Elle offre un visage radieux sur la scène. La lumière tombe sur elle et l’enveloppe, s’imprègne de sa douceur et s’élance sur sa voix profonde pour se poser, enfin, au creux de l’âme des spectateurs. C’est un instant unique, qui se figera dans l’esprit d’Hélène, comme une source de joie tranquille au sein de laquelle puiser lors d’instants de vie plus sombres.

* * *

Elle se glisse contre lui en silence sous les draps, se niche contre sa chaleur et s’endort, un bras enroulé autour de lui et le souffle paisible.

* * *

Elle essaie d’occulter la lumière qui coule, ce grand aveuglement des sens tant l’intensité de l’émerveillement est fort. Il serait plus facile de rester la porte fermée, de décider de rester prostrée sur une existence simple et dénudée de sens.

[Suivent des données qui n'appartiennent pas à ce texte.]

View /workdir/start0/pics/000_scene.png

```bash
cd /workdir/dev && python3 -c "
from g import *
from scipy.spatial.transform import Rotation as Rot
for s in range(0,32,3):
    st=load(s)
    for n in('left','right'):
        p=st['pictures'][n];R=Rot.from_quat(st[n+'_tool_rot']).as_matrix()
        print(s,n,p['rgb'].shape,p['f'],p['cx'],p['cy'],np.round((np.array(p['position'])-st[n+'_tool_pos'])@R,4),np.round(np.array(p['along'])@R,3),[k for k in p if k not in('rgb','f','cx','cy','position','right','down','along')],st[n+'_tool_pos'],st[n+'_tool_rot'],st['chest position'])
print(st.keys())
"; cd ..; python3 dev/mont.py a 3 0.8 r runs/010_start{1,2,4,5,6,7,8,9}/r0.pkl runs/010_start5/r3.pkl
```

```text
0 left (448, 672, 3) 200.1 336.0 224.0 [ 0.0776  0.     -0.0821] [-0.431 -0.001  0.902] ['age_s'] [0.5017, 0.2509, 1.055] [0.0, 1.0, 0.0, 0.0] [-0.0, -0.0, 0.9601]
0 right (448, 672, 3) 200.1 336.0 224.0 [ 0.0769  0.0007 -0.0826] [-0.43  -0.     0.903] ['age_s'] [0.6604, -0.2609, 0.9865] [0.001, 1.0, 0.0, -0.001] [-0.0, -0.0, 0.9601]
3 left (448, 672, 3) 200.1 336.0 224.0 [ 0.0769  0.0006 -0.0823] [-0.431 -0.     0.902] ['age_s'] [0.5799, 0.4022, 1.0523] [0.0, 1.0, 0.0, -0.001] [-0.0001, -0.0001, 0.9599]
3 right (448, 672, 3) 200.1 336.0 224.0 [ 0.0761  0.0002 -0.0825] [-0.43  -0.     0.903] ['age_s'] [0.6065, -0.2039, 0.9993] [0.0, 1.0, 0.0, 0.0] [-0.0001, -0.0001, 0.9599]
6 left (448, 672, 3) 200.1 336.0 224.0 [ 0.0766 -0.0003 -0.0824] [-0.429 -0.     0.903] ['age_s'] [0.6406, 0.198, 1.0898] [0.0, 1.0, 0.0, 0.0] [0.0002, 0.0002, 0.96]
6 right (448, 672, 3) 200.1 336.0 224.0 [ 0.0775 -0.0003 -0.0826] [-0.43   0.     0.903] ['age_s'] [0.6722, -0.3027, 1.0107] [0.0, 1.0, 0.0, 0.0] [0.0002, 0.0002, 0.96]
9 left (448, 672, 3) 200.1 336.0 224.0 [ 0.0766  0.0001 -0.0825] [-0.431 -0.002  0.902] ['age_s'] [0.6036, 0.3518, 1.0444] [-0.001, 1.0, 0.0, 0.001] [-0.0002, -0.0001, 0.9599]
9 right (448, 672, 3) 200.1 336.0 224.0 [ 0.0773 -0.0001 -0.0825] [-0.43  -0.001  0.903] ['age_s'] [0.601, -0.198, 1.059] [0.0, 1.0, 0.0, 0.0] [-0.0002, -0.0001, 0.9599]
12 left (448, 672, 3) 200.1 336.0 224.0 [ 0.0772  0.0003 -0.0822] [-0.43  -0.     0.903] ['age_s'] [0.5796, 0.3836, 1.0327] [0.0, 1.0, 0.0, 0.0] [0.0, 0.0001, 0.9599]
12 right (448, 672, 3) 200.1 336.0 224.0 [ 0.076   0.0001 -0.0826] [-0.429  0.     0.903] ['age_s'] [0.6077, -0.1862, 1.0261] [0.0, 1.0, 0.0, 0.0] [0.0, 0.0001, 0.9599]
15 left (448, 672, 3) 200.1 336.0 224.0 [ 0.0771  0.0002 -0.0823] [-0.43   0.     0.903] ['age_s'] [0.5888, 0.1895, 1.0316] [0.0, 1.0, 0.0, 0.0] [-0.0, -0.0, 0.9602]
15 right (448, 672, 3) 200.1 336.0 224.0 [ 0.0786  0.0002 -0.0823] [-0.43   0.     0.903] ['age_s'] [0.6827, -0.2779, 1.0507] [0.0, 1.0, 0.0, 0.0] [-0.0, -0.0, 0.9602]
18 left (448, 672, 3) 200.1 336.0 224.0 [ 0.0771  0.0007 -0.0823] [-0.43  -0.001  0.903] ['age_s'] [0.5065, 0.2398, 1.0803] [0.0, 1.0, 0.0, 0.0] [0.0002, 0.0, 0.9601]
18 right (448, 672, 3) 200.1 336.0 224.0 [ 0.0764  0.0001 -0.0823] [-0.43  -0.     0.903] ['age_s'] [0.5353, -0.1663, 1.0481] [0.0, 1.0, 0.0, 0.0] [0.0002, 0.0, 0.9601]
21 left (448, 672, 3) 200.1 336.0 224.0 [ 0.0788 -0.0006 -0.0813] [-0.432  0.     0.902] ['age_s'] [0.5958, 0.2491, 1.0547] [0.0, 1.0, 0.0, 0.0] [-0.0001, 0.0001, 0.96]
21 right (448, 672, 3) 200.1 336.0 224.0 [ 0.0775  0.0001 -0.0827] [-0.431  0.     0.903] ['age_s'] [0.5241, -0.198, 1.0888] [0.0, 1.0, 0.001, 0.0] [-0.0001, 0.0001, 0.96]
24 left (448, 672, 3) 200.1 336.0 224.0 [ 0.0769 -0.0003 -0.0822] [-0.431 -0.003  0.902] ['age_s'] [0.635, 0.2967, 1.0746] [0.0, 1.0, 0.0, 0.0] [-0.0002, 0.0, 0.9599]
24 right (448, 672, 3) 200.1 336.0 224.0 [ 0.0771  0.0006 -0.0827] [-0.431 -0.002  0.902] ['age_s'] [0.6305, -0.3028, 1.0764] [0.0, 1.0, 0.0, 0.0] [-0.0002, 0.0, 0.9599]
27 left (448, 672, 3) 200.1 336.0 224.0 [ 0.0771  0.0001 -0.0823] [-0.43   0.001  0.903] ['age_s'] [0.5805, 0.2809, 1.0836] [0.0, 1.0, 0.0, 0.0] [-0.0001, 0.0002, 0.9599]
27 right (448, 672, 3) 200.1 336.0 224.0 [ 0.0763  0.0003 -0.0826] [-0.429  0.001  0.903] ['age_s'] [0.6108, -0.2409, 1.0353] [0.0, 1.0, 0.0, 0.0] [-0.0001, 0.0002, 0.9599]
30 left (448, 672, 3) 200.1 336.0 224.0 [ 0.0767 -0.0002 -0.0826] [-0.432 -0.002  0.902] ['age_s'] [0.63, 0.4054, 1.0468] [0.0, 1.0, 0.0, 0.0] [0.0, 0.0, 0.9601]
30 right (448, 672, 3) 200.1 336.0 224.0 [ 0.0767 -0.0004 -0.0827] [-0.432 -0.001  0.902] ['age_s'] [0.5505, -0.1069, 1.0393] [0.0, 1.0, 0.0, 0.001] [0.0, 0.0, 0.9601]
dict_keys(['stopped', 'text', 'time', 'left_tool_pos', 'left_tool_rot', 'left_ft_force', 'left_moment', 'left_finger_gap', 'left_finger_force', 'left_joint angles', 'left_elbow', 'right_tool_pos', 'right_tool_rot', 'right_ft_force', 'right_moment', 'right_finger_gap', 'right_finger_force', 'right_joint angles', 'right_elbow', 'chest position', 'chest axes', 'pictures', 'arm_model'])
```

Vivre, réellement, intensément, c’est difficile.

* * *

Sophie se sent légère comme une bulle qui s’élèverait dans les airs. Bras repliés autour de ses genoux, elle admire le vent sur l’herbe verte encore mouillée alors que le soleil sort timidement de derrière les nuages. Ses poumons enflent d’une paisible tranquillité, son visage se tourne vers l’avant, les yeux ouverts et heureux. Comme la fin d’un orage, une page est tournée et elle avancera, certainement. Mais pour l’instant, l’immobilité de ce paysage lui suffit tandis qu’en elle un chant rayonne.

* * *

Fathia pouffe sous la table. Autour d’elle les plis de tissus ondulent jusqu’au sol, c’est à peine si elle devine les ombres courant à pas de loup autour de la pièce. A côté, les adultes dansent, chantent, se perdent dans un brouhaha de fête. Il ne faut surtout pas se faire prendre. Elle se roule en boule, immobile, ses cheveux frisés tapissent le sol alors que ses yeux tentent de deviner l’extérieur par la fente entre le tissus et le parquet. C’est une partie de cache-cache. Celui qui s’y colle arrive enfin vers elle et soulève la nappe, le cri rieur et les mots triomphants : A ton tour!

 

 

 

Ces paragraphes sont issus de ma contrainte quotidienne sur le blog du Convoi des Glossolales. Je vous invite à y découvrir de talentueux auteurs.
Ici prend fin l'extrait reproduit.